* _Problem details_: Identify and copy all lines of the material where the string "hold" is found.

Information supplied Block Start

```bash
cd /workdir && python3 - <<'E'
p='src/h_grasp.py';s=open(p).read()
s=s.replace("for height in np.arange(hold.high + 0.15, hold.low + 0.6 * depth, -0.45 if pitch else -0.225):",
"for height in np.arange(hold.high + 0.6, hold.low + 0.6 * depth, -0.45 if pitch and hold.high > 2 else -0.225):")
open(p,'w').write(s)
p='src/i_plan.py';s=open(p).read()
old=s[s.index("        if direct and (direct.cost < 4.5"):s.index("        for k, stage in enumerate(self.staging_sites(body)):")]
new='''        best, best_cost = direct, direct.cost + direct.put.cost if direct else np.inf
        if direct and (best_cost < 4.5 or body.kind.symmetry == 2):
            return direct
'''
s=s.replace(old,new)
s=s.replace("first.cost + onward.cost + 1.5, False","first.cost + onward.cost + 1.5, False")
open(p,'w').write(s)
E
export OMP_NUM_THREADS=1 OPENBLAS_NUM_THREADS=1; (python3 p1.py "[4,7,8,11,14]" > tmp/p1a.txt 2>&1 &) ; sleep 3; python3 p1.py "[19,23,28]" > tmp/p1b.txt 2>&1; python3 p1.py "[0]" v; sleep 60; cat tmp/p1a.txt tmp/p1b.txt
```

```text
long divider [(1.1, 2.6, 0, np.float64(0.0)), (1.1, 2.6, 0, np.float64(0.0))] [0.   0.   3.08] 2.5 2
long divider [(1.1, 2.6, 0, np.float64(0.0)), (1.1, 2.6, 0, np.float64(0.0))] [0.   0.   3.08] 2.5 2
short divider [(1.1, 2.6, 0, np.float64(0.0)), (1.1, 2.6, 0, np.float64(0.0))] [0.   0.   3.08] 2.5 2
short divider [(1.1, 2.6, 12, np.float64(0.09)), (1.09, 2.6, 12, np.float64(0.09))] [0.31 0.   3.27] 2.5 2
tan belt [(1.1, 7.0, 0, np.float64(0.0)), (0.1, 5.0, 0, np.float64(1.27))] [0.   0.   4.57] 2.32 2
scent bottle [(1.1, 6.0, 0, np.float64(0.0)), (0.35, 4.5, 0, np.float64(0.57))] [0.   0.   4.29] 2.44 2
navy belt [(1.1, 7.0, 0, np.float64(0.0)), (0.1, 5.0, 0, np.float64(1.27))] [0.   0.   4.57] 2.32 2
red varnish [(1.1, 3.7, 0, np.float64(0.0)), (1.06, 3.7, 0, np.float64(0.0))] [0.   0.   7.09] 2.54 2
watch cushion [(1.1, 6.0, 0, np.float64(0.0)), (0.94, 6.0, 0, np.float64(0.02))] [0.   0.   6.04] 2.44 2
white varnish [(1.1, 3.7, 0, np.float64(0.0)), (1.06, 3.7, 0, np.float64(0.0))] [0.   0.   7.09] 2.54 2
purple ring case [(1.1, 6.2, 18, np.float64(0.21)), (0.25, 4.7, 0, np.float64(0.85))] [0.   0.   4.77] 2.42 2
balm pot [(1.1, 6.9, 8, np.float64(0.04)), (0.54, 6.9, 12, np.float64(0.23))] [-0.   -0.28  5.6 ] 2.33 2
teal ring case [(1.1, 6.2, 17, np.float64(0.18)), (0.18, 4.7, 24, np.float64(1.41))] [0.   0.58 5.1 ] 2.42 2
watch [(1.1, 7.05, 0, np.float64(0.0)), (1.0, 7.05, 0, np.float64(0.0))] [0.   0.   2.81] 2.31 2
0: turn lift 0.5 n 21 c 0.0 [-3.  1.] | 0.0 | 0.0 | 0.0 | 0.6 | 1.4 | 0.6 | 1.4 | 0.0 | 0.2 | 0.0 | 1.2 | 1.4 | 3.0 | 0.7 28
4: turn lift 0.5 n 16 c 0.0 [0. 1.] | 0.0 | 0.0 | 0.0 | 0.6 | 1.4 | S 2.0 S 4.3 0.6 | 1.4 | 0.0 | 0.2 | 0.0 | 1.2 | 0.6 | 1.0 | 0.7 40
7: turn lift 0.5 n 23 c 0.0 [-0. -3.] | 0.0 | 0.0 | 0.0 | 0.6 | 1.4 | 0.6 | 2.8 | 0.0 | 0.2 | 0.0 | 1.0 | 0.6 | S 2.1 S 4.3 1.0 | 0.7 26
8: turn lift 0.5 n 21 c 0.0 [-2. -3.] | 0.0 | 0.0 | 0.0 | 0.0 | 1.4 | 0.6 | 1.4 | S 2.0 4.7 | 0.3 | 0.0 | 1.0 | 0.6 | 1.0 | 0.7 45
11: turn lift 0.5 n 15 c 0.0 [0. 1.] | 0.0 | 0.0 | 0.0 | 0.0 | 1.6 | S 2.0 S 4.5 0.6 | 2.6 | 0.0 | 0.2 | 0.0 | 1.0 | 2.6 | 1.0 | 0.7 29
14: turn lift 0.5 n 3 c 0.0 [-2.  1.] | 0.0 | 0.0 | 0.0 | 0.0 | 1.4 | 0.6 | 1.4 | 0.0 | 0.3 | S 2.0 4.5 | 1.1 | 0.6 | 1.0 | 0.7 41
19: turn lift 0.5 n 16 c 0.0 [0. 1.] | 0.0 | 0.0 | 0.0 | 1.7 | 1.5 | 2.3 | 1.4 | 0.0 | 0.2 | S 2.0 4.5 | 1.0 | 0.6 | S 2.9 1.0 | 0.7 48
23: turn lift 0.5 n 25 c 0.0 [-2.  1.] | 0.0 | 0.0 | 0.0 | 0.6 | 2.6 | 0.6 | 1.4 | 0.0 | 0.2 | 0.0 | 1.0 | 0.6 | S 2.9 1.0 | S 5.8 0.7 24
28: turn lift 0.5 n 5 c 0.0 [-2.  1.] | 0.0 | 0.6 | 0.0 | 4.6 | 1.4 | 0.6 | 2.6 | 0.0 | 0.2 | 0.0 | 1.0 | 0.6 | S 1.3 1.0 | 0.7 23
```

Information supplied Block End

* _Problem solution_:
s=s.replace("for height in np.arange(hold.high + 0.15, hold.low + 0.6 * depth, -0.45 if pitch else -0.225):",
"for height in np.arange(hold.high + 0.6, hold.low + 0.6 * depth, -0.45 if pitch and hold.high > 2 else -0.225):")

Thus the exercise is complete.